Woman of the Hour is Anna Kendrick’s true-life thriller about Rodney Alcala and this bizarre, unique-to-America social-cultural-criminal episode. Kendrick directed the film (her first foray behind the camera) from a script by Ian McDonald, and she also stars in the film as Cheryl Bradshaw, an aspiring actress who excels at auditioning for low-budget films -Films, when her agent attracts her to becoming a bachelorette on “The Dating Game”. Cheryl thinks the show is trash (and it is), but she’s going to give her a chance to be “seen.”

As director, Kendrick jumps back in time through the 1970s and stages a series of Rodney Alcala’s attacks and murders. Alcala is played by Daniel Zovatto, who knows how to convey the sincerity of soft rock, but then his eyebrows lower and the smile melts away, leaving behind a quietly simmering anger. Rodney, with long hair and a leather jacket, is a photographer, and that is his bohemian reputation – and his murderous act. This was a time when men with cameras and an artistic eye promised to turn women into stars. Rodney, who likes his victims young (sometimes underage), gets them to pose, which encourages them to let their guard down, and then he proceeds to kill. These scenes are effective in their impact, even if they are not staged with the same complex allure as in “Extremely Wicked, Shockingly Evil and Vile,” the Ted Bundy drama starring Zac Efron.

The heart of the film is the “Dating Game” episode, which is directed with a kind of perverse verve, although I felt like Kendrick spent too many moments trying to communicate what she wanted to say. She takes Rodney Alcala’s metaphor in “The Dating Game” and writes it in italics. She makes it clear that the show is a meat grinder, from the double entendres used to attack the bachelorette onscreen to the grossly hostile off-screen persona of the host (Tony Hale), here called Ed Burke. And I think it’s telling that Kendrick chooses to play Cheryl not as the flirtatious cuddler she seemed to be on the show – that’s how women are supposed to behave – but as a knowing, almost defiant one Figure that won’t be anyone’s sex toy.
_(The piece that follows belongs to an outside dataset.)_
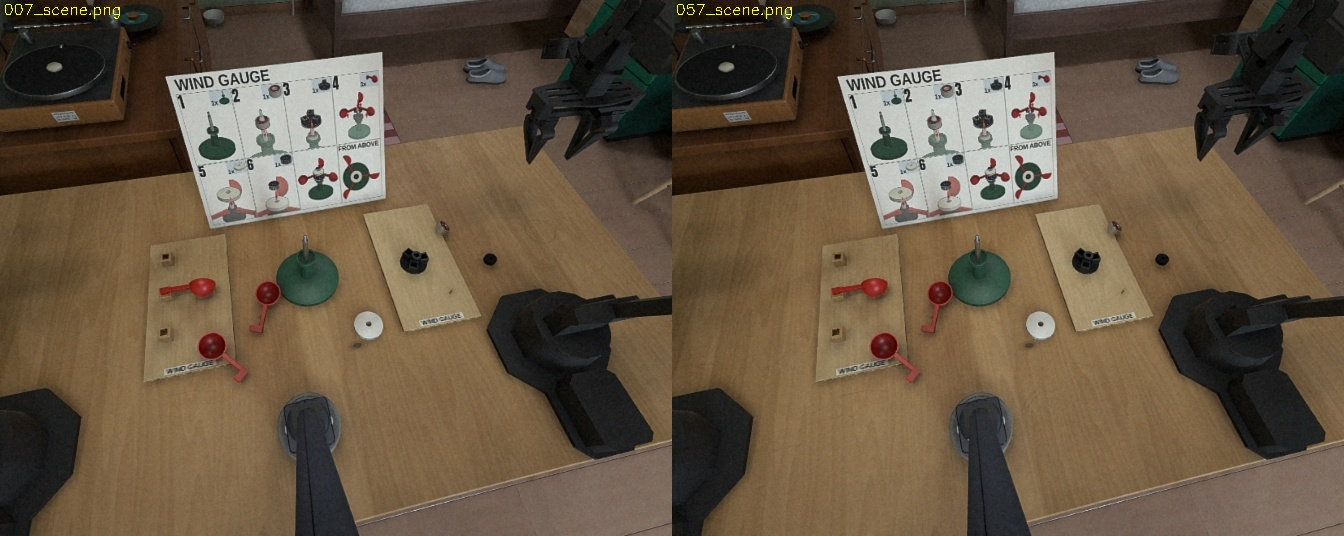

As Cheryl, who asks her pre-written questions and eventually one of her own (“What are girls for?”), Kendrick is such a good actress that she completely captivates you. But as a filmmaker, she turns the tables by restaging “The Dating Game” in an almost postmodern way. What “Woman of the Hour” strives for is not the ultimate authenticity of a period piece. It’s about deconstructing television and the male aggression that can lead to violence, and showing you how the two work together.

In the audience sits a woman named Laura (Nicolette Robinson), who gets a shiver down her spine when she sees that Alcala is Bachelor #3 because she was friends with one of his victims; She tried to go to the police but to no avail. (This reflects what happened: a lot of tips to the police about Alcala, which he somehow dodged.) This is the weakest part of the film, however, because the drama is simultaneously too sketchy and too in-your-face.

The strongest part of the film happens right after the show, when Rodney convinces Cheryl to join him for a “date” (drinks at a bar) before their official date in Caramel, California. Their duel of wits is awkward and, when it arrives in a parking lot, scary. In real life, Cheryl and Rodney never went on their “Dating Game” date because she thought there was something wrong with him. And it’s satisfying to see Alcala caught at the end of the film and outwitted by a victim who knows how to exploit his vanity. But when “Woman of the Hour” captures a random moment when American violence shines through the façade of American television, the film doesn’t resonate much because it assumes all of its meaning for you.